Yeah, but I don't think that sort of analogy is relevant (in fundamental respects) to music (that can be made/created/generated by a sophisticated AI) that's indistinguishable from human-performed music.

You can, of course, challenge the "indistinguishable" part here, but I think that's going to be (if it isn't already to some degree) a losing battle. A couple of days ago I was communicating with a friend (a well-known professional musician) and reminisced a bit about my history with AI -- beginning in 1980 (during "AI Winter") and progressing through the the different and evolving (and significantly different) technologies of the 80s-90s into the 2000s and the present day. It's been astonishing for me to watch this happen (and be part of it in certain ways, using those different technologies -- both hardware and software -- as they've changed and advanced).
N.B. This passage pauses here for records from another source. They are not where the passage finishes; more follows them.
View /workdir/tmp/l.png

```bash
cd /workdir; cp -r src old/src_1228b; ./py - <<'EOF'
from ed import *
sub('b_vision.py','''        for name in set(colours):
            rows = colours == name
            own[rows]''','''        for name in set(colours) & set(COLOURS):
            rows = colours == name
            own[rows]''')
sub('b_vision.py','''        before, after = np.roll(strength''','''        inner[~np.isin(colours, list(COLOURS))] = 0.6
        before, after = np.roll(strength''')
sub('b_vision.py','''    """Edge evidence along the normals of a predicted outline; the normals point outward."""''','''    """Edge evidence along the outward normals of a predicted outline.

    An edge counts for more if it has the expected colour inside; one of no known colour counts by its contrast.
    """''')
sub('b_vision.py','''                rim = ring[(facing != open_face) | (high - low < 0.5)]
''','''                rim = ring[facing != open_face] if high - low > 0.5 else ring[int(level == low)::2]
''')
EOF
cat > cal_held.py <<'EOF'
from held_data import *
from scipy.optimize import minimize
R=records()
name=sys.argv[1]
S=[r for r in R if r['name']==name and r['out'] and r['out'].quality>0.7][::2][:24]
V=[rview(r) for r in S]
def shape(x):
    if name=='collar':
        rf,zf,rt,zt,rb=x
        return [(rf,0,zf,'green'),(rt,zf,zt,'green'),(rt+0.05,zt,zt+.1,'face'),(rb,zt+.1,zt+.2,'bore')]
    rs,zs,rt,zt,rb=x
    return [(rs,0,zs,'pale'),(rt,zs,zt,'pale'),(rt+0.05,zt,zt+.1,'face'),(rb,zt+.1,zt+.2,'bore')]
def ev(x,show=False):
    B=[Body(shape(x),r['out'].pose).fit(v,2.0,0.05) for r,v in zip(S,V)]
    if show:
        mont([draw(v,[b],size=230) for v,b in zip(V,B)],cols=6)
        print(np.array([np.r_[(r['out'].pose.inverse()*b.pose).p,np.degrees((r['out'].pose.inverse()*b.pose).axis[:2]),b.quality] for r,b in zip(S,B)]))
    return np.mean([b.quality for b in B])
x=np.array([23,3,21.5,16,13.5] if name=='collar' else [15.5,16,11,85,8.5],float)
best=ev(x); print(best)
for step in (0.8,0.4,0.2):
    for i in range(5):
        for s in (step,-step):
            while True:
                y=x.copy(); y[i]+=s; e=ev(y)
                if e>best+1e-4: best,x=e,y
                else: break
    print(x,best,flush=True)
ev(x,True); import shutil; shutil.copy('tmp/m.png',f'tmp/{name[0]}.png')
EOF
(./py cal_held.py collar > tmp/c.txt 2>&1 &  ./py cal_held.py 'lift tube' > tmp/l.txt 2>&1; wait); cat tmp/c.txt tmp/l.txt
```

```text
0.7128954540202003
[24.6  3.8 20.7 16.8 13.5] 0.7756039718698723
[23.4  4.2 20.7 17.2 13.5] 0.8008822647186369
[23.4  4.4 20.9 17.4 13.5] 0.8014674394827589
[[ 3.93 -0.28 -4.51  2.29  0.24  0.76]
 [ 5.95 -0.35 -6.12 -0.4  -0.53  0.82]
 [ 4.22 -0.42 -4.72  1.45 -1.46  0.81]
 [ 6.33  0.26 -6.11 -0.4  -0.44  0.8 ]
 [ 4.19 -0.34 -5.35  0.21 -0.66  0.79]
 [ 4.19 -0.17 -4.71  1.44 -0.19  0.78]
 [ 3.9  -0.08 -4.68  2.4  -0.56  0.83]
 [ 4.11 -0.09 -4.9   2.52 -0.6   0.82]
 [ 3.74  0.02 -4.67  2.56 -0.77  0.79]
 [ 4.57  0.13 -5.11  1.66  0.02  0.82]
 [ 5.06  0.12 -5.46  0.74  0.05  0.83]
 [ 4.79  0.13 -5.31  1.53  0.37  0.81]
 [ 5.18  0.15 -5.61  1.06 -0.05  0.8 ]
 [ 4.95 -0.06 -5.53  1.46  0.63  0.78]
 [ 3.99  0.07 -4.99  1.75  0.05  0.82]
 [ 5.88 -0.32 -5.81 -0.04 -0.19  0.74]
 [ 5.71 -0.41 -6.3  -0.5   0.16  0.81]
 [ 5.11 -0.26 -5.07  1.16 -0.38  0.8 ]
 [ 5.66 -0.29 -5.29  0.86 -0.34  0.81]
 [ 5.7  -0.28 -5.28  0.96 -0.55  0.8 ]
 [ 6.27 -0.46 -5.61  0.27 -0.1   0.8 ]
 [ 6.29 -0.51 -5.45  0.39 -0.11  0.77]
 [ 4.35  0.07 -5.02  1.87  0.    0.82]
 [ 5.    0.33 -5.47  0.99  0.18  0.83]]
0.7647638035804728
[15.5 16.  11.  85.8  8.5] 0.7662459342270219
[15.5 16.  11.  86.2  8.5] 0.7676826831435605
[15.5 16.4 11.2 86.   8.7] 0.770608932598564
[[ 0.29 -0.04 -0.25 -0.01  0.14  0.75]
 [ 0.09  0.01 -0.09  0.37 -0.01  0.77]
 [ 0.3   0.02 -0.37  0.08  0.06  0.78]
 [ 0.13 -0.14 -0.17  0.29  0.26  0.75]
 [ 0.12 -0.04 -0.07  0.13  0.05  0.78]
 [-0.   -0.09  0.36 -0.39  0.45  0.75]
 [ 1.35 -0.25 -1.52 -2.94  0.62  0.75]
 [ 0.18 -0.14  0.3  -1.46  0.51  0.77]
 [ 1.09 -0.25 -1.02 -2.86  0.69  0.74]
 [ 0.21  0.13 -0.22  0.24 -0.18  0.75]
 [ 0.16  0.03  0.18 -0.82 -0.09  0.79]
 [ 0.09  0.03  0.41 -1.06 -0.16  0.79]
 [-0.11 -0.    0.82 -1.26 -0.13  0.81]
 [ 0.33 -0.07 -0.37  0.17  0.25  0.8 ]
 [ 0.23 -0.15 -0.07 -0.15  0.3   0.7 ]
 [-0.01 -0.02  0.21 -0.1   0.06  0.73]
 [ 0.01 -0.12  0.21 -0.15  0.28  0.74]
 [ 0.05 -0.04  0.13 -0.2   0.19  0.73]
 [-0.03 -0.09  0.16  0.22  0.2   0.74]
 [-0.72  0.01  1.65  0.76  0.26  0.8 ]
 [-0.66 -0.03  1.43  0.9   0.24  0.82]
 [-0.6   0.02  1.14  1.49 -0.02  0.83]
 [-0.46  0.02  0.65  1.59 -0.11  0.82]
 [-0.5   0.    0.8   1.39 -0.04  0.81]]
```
When I started out, there was still a huge debate about whether "machines" COULD ever pass the Turing test (mostly with (some, but not all) philosophers on one side offering conceptual arguments about why this couldn't be done, and mathematicians/engineers/computer scientists on the other side saying, roughly, "Just wait."). At roughly that point I moved out of the first environment into the "Just wait" environment. I don't think there's any dispute now that we have machines that pass the Turing test -- although there is still an ongoing argument about whether these machines can "think".

I believe that leaves us with the realization that music made/created/generated by an AI will indeed be indistinguishable from human-generated and human-played music on recordings (if it isn't already). That leaves us with possible distinctions between PERFORMANCES by humans vs. performances by AIs (and, if I may, by APs -- "artificial performers"). I think that (again, as technology advances) this distinction will disappear as well -- perhaps into 3-D holographic performances, perhaps into performances by genuine "androids" (autonomous human-form robots). But at the moment that's fanciful -- just like our current state was fanciful in 1980.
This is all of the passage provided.